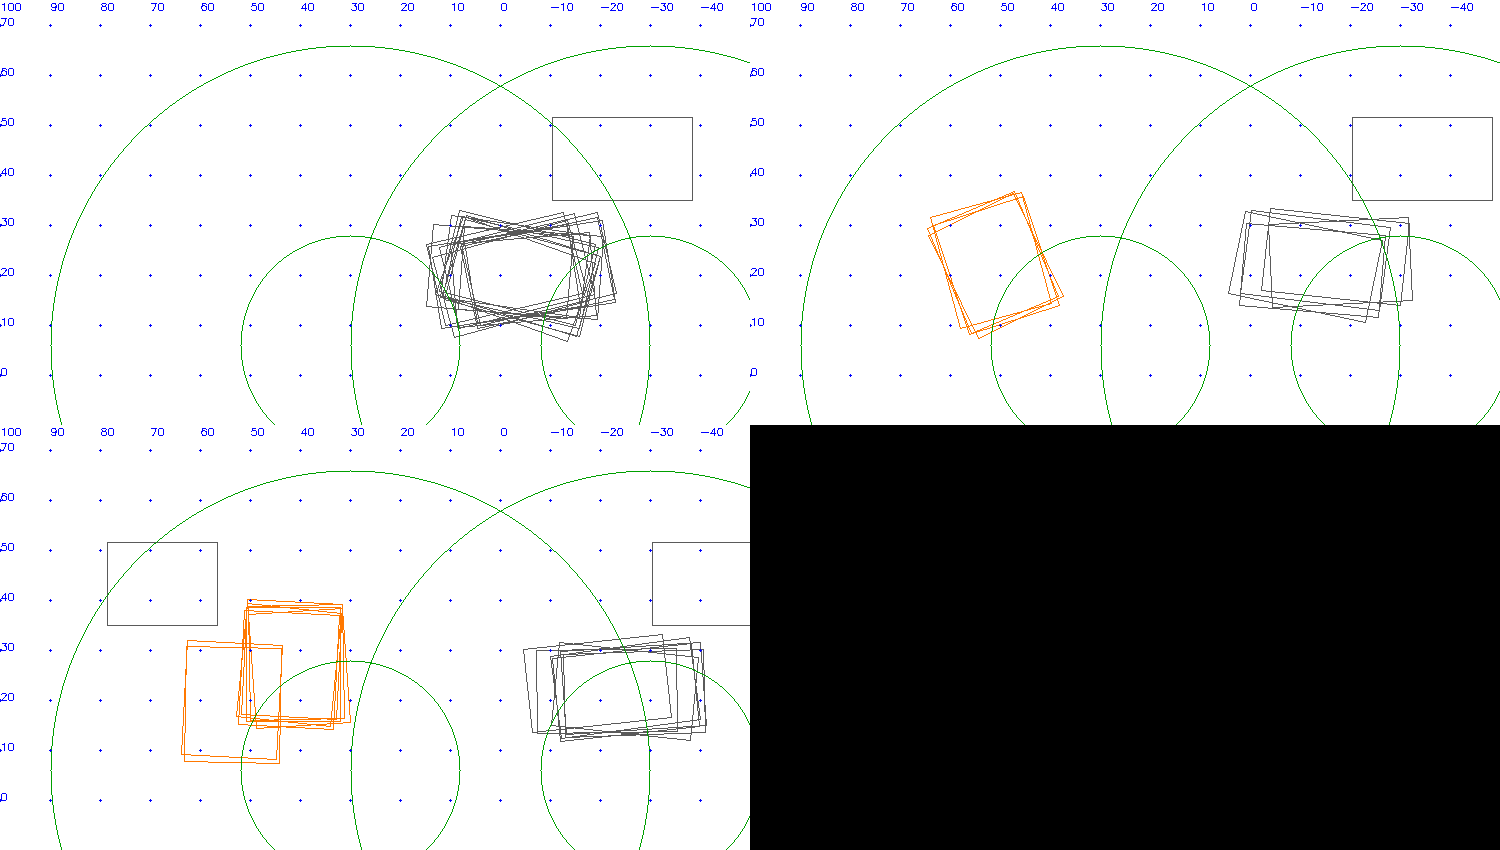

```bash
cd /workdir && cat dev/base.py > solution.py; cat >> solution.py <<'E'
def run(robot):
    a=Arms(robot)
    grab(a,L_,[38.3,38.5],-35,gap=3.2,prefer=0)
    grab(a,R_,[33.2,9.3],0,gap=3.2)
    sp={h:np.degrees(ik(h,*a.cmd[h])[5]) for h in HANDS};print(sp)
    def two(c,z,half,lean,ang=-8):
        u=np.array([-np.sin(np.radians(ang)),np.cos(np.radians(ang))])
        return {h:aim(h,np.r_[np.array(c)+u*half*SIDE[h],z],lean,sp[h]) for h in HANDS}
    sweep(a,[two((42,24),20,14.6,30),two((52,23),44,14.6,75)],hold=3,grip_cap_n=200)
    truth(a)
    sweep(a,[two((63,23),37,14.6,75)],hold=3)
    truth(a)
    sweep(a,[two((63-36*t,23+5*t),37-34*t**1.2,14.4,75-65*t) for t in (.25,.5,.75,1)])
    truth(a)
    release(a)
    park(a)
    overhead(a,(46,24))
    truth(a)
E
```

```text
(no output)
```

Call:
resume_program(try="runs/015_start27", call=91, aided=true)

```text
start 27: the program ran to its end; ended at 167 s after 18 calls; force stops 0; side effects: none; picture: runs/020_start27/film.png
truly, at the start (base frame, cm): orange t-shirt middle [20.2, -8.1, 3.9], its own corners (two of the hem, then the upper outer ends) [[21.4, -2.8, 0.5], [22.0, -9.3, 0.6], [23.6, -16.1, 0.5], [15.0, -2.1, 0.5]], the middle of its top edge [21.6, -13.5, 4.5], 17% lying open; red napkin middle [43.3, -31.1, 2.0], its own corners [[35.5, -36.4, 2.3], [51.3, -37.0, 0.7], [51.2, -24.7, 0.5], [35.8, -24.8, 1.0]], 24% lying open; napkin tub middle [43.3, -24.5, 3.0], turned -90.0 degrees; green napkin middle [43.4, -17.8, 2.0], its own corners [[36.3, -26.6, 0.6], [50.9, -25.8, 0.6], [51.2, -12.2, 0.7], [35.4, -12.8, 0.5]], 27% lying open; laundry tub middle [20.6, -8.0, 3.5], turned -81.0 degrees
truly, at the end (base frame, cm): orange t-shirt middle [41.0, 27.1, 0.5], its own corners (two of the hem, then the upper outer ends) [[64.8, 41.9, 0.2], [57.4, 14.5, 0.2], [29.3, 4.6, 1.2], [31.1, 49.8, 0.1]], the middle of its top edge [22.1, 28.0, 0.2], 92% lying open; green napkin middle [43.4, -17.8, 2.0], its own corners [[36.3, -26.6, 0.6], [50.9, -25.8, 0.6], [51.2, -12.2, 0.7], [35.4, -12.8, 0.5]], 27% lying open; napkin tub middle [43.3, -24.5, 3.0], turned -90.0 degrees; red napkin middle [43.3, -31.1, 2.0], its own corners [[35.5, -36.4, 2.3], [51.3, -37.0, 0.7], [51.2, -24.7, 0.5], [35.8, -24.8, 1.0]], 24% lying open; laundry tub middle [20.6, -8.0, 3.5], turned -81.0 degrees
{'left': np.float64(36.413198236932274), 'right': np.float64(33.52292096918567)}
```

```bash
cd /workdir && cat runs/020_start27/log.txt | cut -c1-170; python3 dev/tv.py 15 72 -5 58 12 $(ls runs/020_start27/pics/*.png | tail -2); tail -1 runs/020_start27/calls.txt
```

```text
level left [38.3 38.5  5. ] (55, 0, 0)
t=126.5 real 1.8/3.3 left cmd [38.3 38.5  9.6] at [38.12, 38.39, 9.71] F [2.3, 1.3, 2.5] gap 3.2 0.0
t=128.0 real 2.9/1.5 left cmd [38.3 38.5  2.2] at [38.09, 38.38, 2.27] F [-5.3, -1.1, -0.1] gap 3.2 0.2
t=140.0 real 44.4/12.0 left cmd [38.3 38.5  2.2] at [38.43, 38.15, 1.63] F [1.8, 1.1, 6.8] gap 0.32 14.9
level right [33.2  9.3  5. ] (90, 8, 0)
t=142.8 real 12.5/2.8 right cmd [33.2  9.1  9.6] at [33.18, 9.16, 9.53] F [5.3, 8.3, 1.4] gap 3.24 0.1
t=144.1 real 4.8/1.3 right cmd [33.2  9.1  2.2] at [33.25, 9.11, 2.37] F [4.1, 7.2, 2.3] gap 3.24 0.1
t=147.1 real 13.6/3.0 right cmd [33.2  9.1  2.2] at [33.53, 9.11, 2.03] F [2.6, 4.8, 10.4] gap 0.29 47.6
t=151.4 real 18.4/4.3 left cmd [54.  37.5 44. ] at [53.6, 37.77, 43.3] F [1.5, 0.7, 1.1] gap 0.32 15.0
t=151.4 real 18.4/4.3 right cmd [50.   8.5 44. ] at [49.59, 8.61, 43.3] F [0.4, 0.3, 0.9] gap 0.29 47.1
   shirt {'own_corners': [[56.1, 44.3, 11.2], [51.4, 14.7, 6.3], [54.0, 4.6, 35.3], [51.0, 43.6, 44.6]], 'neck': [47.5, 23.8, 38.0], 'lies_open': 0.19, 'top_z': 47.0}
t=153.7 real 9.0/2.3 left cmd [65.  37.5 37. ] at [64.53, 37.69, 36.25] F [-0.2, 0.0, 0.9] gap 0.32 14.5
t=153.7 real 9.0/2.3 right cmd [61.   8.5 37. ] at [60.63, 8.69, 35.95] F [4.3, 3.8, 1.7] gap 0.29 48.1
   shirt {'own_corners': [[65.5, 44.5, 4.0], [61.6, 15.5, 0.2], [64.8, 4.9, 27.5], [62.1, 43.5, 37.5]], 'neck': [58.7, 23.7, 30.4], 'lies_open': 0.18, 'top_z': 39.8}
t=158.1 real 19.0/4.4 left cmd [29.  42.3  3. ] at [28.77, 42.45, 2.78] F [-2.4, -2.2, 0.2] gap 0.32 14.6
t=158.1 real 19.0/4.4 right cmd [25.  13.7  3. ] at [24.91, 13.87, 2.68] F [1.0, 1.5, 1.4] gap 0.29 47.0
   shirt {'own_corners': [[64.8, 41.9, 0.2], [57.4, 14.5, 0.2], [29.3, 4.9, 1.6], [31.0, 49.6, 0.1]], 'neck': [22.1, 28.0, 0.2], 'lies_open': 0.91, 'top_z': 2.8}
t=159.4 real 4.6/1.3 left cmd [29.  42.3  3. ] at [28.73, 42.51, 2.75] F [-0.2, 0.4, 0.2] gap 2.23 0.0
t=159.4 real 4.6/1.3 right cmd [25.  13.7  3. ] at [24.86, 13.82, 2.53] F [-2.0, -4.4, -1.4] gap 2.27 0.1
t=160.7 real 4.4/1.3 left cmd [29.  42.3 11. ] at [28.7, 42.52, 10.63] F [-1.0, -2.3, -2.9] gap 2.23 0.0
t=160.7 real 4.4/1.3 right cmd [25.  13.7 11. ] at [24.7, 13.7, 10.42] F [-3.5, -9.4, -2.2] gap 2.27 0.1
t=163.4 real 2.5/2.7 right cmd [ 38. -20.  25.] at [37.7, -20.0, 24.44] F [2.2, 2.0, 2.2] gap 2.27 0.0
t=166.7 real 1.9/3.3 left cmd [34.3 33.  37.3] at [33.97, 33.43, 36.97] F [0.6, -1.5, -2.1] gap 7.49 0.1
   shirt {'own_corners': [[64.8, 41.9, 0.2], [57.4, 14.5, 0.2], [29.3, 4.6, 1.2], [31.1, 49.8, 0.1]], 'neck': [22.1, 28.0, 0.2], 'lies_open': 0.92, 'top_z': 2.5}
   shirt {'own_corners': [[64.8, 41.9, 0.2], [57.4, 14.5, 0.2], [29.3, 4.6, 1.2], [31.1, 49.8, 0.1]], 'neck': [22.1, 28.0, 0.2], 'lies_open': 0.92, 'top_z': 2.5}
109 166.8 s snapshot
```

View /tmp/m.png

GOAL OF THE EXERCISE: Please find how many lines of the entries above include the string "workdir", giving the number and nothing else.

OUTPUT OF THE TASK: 2